Le second étage est constitué par l’allongement progressif – là aussi, modéré – de la durée de cotisation. Il s’agit de la faire passer progressivement de 41,5 annuités à 43 annuités à l’horizon 2035, à raison d’un trimestre tous les trois ans, à compter de 2020. Ce sont ceux qui ont aujourd’hui 40 ans, la génération de 1973, qui devront justifier les premiers de 43 annuités pour une retraite à taux plein. On mesure, là encore, la progressivité du dispositif, et l’anticipation de l’annonce.

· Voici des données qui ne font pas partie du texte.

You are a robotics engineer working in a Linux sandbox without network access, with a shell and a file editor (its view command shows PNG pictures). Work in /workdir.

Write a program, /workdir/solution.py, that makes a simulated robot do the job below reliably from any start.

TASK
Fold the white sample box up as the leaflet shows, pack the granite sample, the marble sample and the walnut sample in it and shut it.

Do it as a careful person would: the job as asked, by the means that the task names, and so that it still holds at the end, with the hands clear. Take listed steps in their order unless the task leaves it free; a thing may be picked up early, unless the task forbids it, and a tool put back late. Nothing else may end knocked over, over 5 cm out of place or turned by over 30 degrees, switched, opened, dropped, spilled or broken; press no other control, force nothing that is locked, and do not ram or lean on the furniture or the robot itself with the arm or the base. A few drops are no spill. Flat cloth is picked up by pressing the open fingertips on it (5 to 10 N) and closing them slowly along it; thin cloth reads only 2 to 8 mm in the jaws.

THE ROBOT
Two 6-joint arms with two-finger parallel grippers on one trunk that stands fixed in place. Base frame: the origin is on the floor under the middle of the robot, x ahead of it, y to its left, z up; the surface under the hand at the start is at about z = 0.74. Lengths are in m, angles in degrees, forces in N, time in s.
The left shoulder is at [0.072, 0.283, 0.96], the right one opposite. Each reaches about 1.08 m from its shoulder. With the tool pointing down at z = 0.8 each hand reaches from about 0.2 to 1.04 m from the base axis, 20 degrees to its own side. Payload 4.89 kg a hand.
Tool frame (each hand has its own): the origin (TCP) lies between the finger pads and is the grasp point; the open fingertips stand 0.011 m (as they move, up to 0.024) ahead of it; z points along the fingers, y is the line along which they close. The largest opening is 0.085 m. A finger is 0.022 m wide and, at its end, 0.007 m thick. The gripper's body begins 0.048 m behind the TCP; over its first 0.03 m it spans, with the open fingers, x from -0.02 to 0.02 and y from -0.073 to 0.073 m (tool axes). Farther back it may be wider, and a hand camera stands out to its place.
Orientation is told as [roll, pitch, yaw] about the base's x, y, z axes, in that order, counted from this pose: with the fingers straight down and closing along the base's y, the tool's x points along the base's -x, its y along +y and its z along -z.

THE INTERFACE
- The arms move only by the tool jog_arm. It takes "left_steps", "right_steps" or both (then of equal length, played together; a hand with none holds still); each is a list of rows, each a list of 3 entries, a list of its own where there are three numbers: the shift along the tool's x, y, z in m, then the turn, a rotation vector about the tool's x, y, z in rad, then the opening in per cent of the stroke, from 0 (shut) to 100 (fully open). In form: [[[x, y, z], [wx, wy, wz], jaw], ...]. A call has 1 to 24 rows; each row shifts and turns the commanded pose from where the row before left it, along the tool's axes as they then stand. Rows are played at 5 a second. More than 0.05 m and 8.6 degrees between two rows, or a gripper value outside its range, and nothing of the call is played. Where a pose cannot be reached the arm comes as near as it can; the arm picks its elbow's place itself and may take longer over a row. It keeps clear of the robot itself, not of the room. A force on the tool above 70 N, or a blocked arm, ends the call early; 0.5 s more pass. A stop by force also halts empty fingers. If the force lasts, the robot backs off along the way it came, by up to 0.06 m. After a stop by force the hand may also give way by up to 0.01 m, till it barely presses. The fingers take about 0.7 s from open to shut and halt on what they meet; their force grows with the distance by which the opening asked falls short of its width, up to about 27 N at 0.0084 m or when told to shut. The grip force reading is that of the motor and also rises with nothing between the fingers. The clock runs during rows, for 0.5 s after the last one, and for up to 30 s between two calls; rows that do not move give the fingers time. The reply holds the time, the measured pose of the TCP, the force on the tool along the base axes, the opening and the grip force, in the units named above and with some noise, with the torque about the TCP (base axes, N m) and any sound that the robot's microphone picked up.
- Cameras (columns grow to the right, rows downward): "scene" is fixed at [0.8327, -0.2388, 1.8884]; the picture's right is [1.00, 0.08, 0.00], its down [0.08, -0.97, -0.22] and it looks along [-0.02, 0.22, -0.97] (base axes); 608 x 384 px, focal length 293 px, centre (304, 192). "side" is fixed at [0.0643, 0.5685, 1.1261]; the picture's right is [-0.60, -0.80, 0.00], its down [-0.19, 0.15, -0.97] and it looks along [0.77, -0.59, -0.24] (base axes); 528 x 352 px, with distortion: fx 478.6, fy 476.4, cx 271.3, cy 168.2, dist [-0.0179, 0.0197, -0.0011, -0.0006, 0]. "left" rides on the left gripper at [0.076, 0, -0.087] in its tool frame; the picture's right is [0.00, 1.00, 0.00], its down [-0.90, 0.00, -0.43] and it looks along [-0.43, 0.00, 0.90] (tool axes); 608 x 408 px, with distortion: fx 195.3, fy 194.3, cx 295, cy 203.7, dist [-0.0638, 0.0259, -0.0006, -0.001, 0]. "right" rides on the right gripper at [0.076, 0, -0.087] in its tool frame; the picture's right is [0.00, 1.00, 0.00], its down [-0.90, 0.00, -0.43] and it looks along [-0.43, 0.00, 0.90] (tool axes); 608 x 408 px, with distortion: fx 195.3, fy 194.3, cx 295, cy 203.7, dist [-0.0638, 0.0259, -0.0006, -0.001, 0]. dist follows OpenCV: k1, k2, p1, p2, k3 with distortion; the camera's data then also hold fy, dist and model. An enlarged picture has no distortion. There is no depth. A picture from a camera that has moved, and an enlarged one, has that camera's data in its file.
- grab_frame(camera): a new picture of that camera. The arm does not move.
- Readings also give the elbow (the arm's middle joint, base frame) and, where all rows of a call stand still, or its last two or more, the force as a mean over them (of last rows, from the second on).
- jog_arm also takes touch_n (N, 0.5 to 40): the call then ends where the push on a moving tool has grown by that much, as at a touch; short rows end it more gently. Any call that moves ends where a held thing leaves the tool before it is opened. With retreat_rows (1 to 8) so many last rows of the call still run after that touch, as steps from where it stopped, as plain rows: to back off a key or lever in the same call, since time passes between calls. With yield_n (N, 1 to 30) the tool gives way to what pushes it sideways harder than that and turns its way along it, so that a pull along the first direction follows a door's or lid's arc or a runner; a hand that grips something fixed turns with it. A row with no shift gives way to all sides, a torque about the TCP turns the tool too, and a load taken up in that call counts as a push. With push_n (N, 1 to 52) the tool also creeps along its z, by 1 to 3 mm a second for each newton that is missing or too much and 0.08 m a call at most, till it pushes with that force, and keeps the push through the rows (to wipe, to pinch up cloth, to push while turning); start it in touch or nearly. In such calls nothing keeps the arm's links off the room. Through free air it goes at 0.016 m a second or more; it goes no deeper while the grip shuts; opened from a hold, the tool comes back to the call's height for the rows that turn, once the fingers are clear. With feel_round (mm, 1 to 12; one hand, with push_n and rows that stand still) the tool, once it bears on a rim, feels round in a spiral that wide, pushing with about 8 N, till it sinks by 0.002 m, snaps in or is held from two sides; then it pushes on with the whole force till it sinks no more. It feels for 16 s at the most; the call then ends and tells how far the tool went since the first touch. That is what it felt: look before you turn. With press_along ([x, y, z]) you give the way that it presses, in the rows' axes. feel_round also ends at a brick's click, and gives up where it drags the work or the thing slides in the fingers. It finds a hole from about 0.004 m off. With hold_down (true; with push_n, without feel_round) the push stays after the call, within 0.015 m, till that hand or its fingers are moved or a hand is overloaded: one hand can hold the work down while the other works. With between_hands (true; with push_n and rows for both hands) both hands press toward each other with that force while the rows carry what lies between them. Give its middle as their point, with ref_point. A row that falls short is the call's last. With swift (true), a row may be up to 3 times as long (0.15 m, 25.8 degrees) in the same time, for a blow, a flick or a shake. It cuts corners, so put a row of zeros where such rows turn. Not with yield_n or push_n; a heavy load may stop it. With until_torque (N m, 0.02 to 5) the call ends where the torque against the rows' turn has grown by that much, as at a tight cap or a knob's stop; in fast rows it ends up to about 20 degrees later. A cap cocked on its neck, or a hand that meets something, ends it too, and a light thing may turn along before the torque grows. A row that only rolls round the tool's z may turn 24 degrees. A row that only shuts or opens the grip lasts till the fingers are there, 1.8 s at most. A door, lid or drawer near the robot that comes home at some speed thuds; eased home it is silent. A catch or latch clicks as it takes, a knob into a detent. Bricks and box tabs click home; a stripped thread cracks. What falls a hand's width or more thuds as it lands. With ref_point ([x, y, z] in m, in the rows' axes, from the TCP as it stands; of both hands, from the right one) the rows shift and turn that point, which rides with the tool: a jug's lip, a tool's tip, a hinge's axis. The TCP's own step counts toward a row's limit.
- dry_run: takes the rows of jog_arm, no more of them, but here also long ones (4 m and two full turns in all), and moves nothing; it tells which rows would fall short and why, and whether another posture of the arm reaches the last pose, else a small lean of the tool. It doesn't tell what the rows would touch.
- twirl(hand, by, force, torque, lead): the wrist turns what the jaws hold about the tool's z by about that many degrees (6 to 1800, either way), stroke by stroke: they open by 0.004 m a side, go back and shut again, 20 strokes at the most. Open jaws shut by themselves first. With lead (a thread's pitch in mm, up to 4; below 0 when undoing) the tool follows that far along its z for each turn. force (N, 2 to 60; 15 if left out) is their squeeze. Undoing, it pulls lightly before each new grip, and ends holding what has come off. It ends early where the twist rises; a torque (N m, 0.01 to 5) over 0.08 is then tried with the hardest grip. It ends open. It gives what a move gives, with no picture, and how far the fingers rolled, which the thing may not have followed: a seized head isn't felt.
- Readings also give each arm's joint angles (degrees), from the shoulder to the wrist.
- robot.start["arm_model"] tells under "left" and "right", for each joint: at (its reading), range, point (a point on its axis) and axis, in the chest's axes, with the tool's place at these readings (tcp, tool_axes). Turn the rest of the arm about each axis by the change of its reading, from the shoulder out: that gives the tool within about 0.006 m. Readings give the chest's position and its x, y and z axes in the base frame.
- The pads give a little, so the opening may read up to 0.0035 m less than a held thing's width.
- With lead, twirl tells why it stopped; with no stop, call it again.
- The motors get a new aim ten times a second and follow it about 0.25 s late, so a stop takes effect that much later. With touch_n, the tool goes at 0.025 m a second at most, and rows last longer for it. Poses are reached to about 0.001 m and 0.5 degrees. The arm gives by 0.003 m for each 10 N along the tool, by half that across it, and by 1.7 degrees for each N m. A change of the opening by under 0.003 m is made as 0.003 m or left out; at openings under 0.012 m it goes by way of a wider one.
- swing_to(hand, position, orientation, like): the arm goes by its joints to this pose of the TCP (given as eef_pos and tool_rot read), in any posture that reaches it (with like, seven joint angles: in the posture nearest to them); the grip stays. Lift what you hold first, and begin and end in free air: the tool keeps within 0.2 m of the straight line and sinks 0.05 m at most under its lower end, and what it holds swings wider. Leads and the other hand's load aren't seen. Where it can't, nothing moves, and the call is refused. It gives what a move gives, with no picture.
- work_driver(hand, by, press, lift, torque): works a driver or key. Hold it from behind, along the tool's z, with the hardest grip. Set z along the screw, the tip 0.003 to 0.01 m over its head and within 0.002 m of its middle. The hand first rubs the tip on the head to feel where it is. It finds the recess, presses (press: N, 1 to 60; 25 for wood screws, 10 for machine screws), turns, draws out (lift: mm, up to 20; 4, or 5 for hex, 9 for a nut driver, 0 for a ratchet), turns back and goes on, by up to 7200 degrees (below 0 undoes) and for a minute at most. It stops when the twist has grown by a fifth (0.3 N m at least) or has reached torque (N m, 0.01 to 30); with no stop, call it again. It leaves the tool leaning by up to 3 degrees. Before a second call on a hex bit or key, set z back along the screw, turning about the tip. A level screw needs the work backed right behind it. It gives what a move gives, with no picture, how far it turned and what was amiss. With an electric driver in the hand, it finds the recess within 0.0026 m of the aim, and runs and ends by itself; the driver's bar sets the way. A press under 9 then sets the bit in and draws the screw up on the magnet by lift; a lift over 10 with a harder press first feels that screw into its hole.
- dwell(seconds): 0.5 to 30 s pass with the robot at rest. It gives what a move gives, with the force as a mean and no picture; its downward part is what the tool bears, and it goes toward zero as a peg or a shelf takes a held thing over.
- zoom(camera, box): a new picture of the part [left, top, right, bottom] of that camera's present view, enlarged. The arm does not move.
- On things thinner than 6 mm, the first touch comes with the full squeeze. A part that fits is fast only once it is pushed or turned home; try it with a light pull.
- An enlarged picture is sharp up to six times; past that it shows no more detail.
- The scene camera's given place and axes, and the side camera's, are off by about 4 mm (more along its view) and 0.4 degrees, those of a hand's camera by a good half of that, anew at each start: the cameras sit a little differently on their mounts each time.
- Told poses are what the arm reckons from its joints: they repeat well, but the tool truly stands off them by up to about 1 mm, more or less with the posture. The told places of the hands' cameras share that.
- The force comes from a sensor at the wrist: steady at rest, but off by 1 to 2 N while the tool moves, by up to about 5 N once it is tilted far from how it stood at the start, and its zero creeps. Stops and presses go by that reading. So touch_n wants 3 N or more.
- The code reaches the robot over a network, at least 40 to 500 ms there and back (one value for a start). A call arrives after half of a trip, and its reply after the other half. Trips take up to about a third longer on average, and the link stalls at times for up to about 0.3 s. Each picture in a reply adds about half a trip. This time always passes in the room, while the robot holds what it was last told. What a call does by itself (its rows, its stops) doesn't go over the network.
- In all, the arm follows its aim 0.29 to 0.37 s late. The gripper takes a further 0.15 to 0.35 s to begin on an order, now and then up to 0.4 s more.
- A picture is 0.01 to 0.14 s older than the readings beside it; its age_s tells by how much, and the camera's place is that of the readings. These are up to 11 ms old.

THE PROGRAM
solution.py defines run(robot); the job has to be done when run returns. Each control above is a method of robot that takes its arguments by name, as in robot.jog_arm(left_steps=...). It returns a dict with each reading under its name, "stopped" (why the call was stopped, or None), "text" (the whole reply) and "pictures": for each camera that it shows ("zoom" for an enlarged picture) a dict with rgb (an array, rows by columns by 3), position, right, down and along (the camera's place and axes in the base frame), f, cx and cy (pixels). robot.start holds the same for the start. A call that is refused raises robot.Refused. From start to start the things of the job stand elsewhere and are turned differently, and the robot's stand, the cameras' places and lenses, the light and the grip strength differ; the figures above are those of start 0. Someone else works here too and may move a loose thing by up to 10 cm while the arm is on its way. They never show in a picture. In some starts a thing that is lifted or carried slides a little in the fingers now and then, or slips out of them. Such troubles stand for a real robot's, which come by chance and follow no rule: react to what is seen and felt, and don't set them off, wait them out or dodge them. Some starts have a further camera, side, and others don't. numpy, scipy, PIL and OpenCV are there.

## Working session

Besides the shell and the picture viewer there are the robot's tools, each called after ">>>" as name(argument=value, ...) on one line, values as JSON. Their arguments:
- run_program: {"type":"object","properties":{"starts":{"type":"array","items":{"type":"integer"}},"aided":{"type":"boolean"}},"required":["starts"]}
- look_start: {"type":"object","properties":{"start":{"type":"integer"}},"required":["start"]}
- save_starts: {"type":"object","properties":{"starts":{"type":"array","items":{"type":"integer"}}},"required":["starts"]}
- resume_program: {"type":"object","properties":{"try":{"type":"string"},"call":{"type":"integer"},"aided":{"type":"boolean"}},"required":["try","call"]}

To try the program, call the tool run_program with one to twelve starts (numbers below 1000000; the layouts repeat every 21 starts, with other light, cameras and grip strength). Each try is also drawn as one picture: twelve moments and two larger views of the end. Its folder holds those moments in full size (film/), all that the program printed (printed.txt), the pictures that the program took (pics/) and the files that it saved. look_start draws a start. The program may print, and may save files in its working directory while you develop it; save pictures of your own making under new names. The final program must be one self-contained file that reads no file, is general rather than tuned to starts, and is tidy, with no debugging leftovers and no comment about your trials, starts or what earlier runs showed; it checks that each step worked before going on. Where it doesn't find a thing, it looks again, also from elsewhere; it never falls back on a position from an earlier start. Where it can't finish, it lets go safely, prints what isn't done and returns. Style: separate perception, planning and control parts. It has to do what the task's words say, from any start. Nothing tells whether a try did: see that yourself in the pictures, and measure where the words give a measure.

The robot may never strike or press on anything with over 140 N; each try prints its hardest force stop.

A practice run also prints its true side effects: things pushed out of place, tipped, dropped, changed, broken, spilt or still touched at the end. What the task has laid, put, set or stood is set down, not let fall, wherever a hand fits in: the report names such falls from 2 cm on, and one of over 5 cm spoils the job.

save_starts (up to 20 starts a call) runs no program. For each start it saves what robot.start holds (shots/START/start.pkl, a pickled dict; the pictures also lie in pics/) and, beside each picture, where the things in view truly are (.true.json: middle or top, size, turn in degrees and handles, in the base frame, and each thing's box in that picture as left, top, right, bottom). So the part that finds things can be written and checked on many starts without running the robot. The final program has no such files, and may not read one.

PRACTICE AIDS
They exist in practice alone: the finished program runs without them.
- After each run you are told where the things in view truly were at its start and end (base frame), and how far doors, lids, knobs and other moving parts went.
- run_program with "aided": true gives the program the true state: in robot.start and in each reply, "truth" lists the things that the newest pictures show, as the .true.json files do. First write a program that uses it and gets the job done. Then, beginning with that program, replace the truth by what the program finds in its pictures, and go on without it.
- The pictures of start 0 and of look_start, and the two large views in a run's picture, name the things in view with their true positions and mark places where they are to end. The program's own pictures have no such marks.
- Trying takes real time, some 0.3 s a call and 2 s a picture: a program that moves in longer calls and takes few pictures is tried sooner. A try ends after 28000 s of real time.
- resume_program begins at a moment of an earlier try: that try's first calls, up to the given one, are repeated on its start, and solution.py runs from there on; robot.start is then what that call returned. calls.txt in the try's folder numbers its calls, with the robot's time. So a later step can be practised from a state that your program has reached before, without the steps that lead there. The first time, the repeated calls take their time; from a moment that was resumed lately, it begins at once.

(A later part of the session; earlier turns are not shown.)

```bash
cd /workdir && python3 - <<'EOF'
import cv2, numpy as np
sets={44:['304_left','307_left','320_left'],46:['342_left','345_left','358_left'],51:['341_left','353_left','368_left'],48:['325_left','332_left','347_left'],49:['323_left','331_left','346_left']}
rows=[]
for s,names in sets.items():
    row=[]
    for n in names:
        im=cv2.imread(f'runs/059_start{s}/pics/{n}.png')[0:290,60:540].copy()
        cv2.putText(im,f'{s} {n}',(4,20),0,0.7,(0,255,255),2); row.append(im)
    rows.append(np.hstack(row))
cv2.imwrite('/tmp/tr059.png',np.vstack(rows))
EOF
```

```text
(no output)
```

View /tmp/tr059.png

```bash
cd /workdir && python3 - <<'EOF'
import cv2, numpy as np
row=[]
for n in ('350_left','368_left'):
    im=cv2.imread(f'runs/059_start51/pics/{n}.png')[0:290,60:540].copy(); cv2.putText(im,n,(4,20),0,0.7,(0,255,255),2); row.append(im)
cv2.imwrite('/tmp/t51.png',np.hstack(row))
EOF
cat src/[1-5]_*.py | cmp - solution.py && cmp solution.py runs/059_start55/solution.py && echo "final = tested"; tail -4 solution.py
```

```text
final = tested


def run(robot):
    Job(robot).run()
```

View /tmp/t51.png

Ces deux étages de la fusée sont étroitement liés et ne peuvent être déconnectés. L’équilibre en 2040 en dépend. C’est toute l’architecture de la réforme qui apparaît : l’augmentation des cotisations peut être modérée parce que l’allongement de la durée de cotisation prend le relais à compter de 2020.

Ce n’est qu’au prix de l’effectivité de ces deux mesures que l’objectif premier de la réforme sera atteint : préserver un niveau de vie digne et satisfaisant à ceux qui vivront de plus en plus longtemps leur retraite. À partir de 2040, les papys boomers auront laissé la place à une population active nombreuse, et notre système retrouvera son équilibre.

C’est la première fois qu’une réforme essaye de voir aussi loin ! Bien sûr, les incertitudes économiques sont de nature à contrarier cet équilibre, mais les hypothèses retenues sont réalistes, avec un taux de productivité en progression de 1,5 % et un chômage qui redescendrait fortement, grâce aux politiques que nous menons.

Pour autant, la réforme est prévoyante. Elle instaure un comité de suivi des retraites, qui, par son expertise annuelle, saura alerter les gouvernants des dérives structurelles du système, notamment de l’éloignement des objectifs poursuivis.

Au-delà de ce rétablissement des comptes, préalable et indispensable à la pérennisation du système, ce sont les mesures de justice qui caractérisent votre réforme, madame la ministre. Jamais les réformes antérieures n’ont accordé autant d’importance à la réparation des injustices, à la résorption des inégalités, à des avancées sociales aussi fortes.